The glass came looking half-clean and the finger was still there. She let go for a moment and pulled out a Casera bottle and put it alongside the glass for me to pour. I poured myself a big cool ‘clara’, drank it and made another while she looked on.
“Been asleep on the floor in there” she said pointing towards the door where she had appeared from.
The beer still made my head feel light I needed something to eat to soak up the alcohol but what. Anadvert for ice cream hung from the wall behind me, I caught site of it as I shifted on my barstool. ‘Ice cream should be in a fridge and hygienic,’ it was worth a try.
“Have you got any of them” I said pointing “be nice and cool, it’s so hot today.”
“Yes I’ve got some, come and choose the one you’d like” and she led me through the darkened doorway into the shuttered back room and past her blanket on the floor.
“That’s where I was when you came in” she said as she lifted the lid of a big freezer.
“That one or this one” she said holding up the different ice creams, the cones completely foil wrapped I noticed
“Oh any one” I said so pleased they were in paper. I got my ice cream and returned to the bar where I finished my clara and paid her what I thought was a very small amount for my beer lemonade and ice-cream, so unwrapping my prize stepped out into the hot sun again. I felt rejuvenated but still had withdrawal symptoms for not finding a coffee. I would get one in the next village I promised myself.
The next village was miles away and by the time I got there I was very tired again. The monastery and albergue seemed over the other side of the village and every time I asked I was told they didn’t know how far it was.
“Maybe two to four kilometres, could be, I don’t really know” was a typical reply.
I found a bar and went in. Two children seemed to be in charge.
“A large white coffee” I asked in Spanish
“No coffee” said the oldest child.
Grandpa appeared from a door at the rear.
“No coffee” he confirmed.
Devastated I ordered a beer to cry in and swigged it down, paid and left. This was unheard of, ‘Two bars miles apart and no coffee! I’m in Spain! It’s gone to the dogs since I left twenty years ago,’ I said to myself as I plodded off through the village. I came out into the country again walking through thick woods with still no sign of the monastery, and I would not find it until much later and back on hard road again.
I came down a valley and passed a peaceful looking scene, a lake with two rowboats and fishermen casting their lines. As I looked I remembered my lost walking poles that made into a fishing rod, then I saw two towers in the distance. Now I came into Sobrado de Monxes and asked where I had to go. There was a big high stone wall on the left and houses to the right.
“Through the arch and round to the left” I was told.
This I did and came into the big Plaza and a bus was loading tourists by the arched entranceway into the monastery. I pushed my way through, with people staring at a peregrino in some distress, exhausted as he arrived after some forty-seven kilometres I later calculated it to be. You can imagine I was heavily dependent on my two sticks as I came up the magnificent entrance and the Spanish couple I had befriended last night shouted encouragement to me as I came on and told me where to go.

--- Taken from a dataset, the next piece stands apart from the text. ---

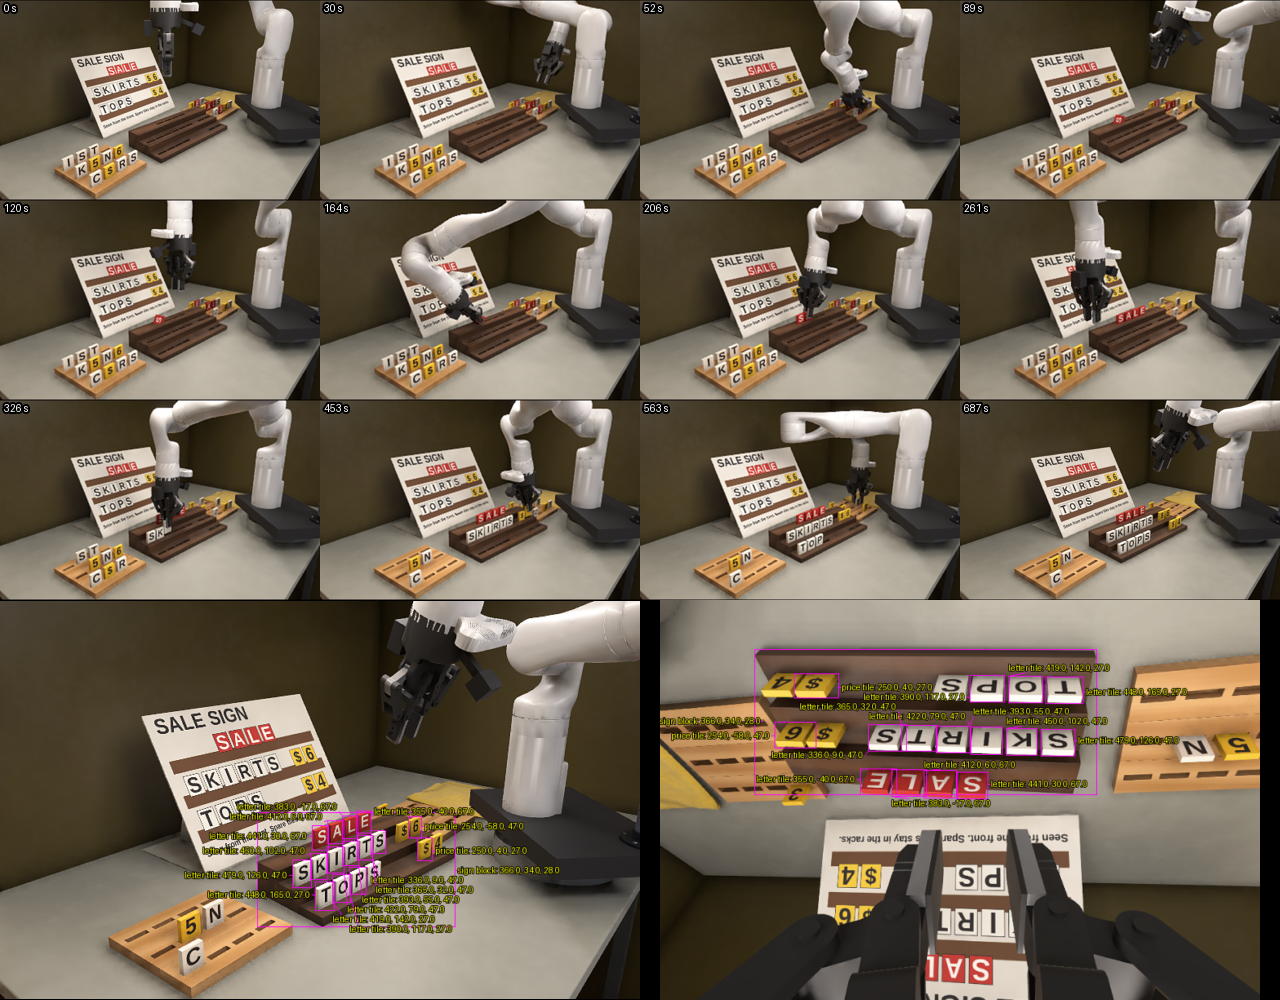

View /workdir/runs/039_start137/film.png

I entered the big doors into a office reception room and there were the smiling faces of Marie and Cathy and three Spanish men. They helped me dump my pack and one man stamped the carnet. Cathy and Marie kindly said they would show me the dorm.

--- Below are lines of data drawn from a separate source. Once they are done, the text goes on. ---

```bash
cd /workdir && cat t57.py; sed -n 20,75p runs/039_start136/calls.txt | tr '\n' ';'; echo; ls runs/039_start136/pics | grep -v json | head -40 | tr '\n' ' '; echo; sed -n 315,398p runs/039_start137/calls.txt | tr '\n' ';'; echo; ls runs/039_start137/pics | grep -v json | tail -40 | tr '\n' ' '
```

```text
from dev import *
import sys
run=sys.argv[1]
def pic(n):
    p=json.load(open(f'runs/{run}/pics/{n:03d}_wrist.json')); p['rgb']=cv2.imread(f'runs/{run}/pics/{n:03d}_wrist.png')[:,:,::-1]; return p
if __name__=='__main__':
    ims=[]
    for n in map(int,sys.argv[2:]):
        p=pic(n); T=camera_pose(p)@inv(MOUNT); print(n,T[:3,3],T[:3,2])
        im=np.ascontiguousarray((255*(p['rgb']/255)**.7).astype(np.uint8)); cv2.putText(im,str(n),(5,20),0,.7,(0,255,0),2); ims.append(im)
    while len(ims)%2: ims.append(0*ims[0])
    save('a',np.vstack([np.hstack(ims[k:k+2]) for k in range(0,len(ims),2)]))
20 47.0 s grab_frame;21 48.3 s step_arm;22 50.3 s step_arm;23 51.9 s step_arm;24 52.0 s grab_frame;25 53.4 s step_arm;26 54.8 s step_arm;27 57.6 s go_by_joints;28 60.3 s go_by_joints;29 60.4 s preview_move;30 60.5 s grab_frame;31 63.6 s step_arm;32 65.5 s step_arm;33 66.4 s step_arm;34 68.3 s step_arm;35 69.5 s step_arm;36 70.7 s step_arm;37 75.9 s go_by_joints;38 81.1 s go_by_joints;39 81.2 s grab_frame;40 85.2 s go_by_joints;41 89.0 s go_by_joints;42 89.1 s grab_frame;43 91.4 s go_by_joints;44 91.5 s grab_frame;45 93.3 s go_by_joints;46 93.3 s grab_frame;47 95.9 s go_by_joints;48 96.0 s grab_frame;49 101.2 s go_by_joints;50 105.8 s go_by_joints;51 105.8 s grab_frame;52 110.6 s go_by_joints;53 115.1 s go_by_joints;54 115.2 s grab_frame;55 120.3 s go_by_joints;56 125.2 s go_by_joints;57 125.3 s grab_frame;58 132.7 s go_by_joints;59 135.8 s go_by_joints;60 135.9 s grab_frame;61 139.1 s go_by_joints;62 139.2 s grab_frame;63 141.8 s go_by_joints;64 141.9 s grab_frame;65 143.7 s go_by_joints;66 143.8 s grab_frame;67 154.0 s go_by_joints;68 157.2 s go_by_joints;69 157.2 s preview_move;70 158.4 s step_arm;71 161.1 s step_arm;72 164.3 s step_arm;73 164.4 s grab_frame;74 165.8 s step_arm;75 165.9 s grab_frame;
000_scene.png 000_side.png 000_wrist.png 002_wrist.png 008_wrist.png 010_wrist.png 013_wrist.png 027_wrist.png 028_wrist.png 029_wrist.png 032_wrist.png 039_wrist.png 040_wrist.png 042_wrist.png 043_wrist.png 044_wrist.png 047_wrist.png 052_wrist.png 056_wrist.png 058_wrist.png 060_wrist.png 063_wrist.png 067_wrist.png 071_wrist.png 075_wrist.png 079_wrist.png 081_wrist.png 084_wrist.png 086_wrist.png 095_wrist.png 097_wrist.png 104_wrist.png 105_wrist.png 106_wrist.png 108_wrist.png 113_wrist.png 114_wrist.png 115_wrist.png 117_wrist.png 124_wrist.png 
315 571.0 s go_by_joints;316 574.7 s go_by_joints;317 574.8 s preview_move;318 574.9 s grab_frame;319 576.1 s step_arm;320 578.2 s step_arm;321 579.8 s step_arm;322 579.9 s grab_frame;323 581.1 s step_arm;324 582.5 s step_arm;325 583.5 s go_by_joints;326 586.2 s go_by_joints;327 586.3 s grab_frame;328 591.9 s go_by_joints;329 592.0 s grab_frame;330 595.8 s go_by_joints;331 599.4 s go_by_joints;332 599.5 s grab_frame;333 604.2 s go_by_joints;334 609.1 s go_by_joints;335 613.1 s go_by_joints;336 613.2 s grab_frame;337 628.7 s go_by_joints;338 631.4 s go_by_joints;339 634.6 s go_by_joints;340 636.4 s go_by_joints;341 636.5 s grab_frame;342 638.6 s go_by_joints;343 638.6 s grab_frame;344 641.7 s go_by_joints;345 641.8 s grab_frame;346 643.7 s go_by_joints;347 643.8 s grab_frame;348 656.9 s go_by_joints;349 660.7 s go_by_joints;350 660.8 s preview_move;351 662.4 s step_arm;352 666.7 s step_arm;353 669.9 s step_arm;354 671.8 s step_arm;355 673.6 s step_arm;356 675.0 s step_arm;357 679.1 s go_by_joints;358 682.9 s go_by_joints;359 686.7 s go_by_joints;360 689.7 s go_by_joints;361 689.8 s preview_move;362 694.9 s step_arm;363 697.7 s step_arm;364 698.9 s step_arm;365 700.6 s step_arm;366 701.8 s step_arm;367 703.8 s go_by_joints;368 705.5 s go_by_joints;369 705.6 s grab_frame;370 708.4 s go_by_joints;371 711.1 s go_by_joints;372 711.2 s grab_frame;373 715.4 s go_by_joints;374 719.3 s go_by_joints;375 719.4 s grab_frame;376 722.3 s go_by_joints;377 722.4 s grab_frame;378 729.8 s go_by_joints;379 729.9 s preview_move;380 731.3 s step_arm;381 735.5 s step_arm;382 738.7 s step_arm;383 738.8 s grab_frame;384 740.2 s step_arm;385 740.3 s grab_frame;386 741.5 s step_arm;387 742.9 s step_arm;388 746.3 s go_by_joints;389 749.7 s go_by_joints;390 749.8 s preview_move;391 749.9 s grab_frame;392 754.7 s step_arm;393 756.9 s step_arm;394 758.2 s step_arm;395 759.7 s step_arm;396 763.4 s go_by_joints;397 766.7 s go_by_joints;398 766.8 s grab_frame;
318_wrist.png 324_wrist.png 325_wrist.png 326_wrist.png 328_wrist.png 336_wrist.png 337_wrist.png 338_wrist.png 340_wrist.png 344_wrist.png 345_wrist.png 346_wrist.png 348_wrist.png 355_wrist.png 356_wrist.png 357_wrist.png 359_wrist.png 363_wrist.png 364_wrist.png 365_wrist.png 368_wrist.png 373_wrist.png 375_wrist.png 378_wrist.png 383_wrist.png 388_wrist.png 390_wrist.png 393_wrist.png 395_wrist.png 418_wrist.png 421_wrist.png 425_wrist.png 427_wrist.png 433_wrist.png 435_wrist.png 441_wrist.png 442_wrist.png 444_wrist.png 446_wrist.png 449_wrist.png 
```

We went through and came into a patio or cloister then under the arches and through another door on one side. This led into the dormitory, where a row of good solid looking bunk beds were down the left side of the big room. The Spanish couple had taken the first two lower bunks, then further down there was Marie and Cathy’s and I took the second to end one. All of us had taken the lower bunks. It was a fairly dark room with very subdued lighting but after a while I got time to look round a little more. I noticed the wall behind the beds was made of beautiful stone work, and behind each bed was a stone arch forming a recessed trough at about waist high, inside each recess was a slab dished like a bowl. We were in fact sleeping in the refurbished stables. Each was a horse-feeding trough.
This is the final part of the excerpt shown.